GLENN H. OLSEN, USGS Patuxent Wildlife Research Center, 12302 Beech Forest Dr., Laurel, MD 20708, USA 

MICHAEL WISE, 21609 Goshen Oaks Road, Laytonsville, MD 20882 USA 

Since 1993 when the whooping crane (Grus americana) release program in Florida started, 21 whooping cranes at the USGS Patuxent Wildlife Research Center (Patuxent) have been diagnosed with gastrointestinal foreign bodies (primarily metal objects). A technique for safely removing these objects has been developed. The technique uses a flexible gastric endoscope to enter the proventriculus or ventriculus, and a snare or forceps passed down a channel of the endoscope to retrieve the foreign bodies. The technique is very successful with the whooping crane usually back to its pen the next day.
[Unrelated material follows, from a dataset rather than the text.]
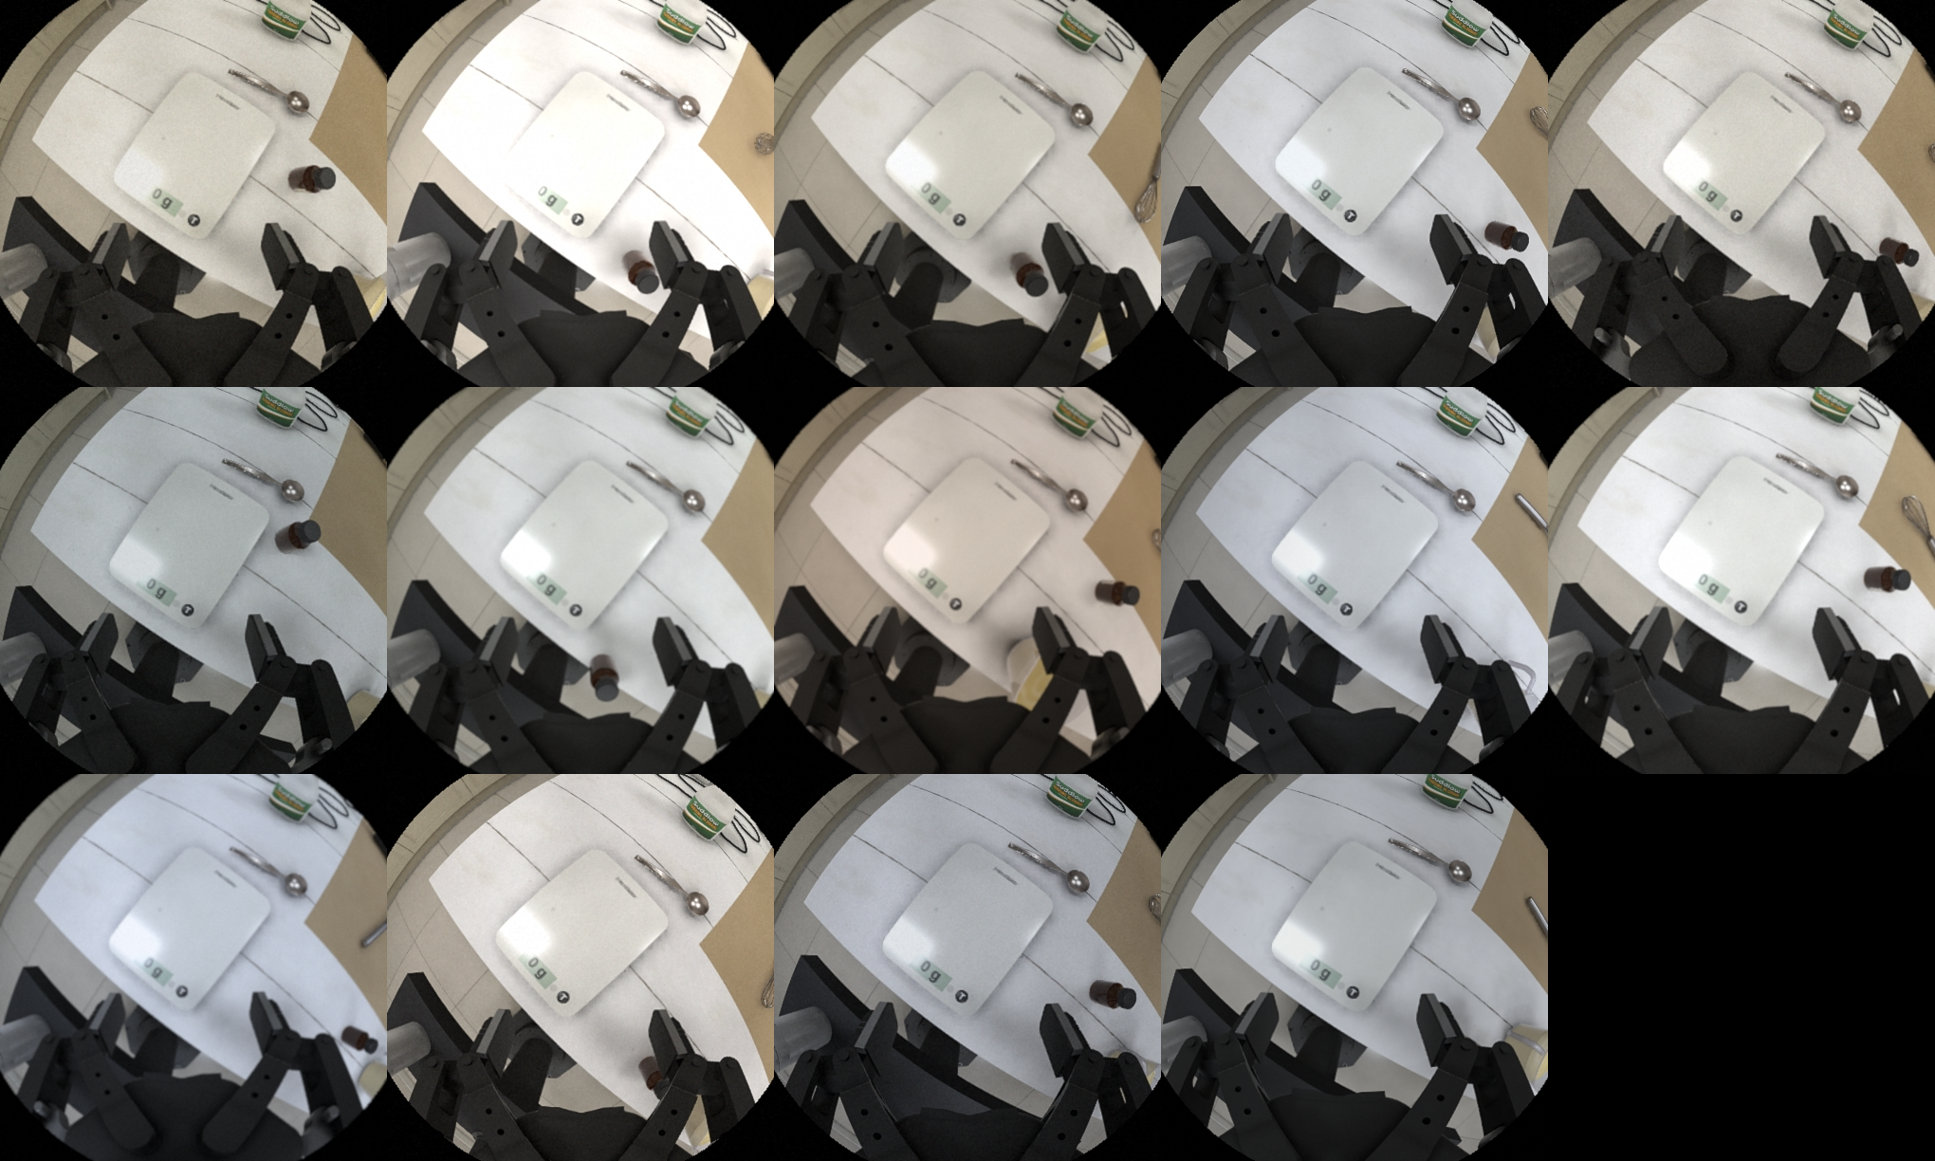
The long-term survival of the whooping cranes from which gastrointestinal foreign bodies were removed was comparable to the survival of whooping cranes released with no history of gastrointestinal foreign bodies. 

PROCEEDINGS NORTH AMERICAN CRANE WORKSHOP 8: 198-202 

Key words: endoscope, Florida, gastroscope, gastrointestinal system, Grus americana, metal foreign body, reintroduction, release, ventriculus, whooping crane.